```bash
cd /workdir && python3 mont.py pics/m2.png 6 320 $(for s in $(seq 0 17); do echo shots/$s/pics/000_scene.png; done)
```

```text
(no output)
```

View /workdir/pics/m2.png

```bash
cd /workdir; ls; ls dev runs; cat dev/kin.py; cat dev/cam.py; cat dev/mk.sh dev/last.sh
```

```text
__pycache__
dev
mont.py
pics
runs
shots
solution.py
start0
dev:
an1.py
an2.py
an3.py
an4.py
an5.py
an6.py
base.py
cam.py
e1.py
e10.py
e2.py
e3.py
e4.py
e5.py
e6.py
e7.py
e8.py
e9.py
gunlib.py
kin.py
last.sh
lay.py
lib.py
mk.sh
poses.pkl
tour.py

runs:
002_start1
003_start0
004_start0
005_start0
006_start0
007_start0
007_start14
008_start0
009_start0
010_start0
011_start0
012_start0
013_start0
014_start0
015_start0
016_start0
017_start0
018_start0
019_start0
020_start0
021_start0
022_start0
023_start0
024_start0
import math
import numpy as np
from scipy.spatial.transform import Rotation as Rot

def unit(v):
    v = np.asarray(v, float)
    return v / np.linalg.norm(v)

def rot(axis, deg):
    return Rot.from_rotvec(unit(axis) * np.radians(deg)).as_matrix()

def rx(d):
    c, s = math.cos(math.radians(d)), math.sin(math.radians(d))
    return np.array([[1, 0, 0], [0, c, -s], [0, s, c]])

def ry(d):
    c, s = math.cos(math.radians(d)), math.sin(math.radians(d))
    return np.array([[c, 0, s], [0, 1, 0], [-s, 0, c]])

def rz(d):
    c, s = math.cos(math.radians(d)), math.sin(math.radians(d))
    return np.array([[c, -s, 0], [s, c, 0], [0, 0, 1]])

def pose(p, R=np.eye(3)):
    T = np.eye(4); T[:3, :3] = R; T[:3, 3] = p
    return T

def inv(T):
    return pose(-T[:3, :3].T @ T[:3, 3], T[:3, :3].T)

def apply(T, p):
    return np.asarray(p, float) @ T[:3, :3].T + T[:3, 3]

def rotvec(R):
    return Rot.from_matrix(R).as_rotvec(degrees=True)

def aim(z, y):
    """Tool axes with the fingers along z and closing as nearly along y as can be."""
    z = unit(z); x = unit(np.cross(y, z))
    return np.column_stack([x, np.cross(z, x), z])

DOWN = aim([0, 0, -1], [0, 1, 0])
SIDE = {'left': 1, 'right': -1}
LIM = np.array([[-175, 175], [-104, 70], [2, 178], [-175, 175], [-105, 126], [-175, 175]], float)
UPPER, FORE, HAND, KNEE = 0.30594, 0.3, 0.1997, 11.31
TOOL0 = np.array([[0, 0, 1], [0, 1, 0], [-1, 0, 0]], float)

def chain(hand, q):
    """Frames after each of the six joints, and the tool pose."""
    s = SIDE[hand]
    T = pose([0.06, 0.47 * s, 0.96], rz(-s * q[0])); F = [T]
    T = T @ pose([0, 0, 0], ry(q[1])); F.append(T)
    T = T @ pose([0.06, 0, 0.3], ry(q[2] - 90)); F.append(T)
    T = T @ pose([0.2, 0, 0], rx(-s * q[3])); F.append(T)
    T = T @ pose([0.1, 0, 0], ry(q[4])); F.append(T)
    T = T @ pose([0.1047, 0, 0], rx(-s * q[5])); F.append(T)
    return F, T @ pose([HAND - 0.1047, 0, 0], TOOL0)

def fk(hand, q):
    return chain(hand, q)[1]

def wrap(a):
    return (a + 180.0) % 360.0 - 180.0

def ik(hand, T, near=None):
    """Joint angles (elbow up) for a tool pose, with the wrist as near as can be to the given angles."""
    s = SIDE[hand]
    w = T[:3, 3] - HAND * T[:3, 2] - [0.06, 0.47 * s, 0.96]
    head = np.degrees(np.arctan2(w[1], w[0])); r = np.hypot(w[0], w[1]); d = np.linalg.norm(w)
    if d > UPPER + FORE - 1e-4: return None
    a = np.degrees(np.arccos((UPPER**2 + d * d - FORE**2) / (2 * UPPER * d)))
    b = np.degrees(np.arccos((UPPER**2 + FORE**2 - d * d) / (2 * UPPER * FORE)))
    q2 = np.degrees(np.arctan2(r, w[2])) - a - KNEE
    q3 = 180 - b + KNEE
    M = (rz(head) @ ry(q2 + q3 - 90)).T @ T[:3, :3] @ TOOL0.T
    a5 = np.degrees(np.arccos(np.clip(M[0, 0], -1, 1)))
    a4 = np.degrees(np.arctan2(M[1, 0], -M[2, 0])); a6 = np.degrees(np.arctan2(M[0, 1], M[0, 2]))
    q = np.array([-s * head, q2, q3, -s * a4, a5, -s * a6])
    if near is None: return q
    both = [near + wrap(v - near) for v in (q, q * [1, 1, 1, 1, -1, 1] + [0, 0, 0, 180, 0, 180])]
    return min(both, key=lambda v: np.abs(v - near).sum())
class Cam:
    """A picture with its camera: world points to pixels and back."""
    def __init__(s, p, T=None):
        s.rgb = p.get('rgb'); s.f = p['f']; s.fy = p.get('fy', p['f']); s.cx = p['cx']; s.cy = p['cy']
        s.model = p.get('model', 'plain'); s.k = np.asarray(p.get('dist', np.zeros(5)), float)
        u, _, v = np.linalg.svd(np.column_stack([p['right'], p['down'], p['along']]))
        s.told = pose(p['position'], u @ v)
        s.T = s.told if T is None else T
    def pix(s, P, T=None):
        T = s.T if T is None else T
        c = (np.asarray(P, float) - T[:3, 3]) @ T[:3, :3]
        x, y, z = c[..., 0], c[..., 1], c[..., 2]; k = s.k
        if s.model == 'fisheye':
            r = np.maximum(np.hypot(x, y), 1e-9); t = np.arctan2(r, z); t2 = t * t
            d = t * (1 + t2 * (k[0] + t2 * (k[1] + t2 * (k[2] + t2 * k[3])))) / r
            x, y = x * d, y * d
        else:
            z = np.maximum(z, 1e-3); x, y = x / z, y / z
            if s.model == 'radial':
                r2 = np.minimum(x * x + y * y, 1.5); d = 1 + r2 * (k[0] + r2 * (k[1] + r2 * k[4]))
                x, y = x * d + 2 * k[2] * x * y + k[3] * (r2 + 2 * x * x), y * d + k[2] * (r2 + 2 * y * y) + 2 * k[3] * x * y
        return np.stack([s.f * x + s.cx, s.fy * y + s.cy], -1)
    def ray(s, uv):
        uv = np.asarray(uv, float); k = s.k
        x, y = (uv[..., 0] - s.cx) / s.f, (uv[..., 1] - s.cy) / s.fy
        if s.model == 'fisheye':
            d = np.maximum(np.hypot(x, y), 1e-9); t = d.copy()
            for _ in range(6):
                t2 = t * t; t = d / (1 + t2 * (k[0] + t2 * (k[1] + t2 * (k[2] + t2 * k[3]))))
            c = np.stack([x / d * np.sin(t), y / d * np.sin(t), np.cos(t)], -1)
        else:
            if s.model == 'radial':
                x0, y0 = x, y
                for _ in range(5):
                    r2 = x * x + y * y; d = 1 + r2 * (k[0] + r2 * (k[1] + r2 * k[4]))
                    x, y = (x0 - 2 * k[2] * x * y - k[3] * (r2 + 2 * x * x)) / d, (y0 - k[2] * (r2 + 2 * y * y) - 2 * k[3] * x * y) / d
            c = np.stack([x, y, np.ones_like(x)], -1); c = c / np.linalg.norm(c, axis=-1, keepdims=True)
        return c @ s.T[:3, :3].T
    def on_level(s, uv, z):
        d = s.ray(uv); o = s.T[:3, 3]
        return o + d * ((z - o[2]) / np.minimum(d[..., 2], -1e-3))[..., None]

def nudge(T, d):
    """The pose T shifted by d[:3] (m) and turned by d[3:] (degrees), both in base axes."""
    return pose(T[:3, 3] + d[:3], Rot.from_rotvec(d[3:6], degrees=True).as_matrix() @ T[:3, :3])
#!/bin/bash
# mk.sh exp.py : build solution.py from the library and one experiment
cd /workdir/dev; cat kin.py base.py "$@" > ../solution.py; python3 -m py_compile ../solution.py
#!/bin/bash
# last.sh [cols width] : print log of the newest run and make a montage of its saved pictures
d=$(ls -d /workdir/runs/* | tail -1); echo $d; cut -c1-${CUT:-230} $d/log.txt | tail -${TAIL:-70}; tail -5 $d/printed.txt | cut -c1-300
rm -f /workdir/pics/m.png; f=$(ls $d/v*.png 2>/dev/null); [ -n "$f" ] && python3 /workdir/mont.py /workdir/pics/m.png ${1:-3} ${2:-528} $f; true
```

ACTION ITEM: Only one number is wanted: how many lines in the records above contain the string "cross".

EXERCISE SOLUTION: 2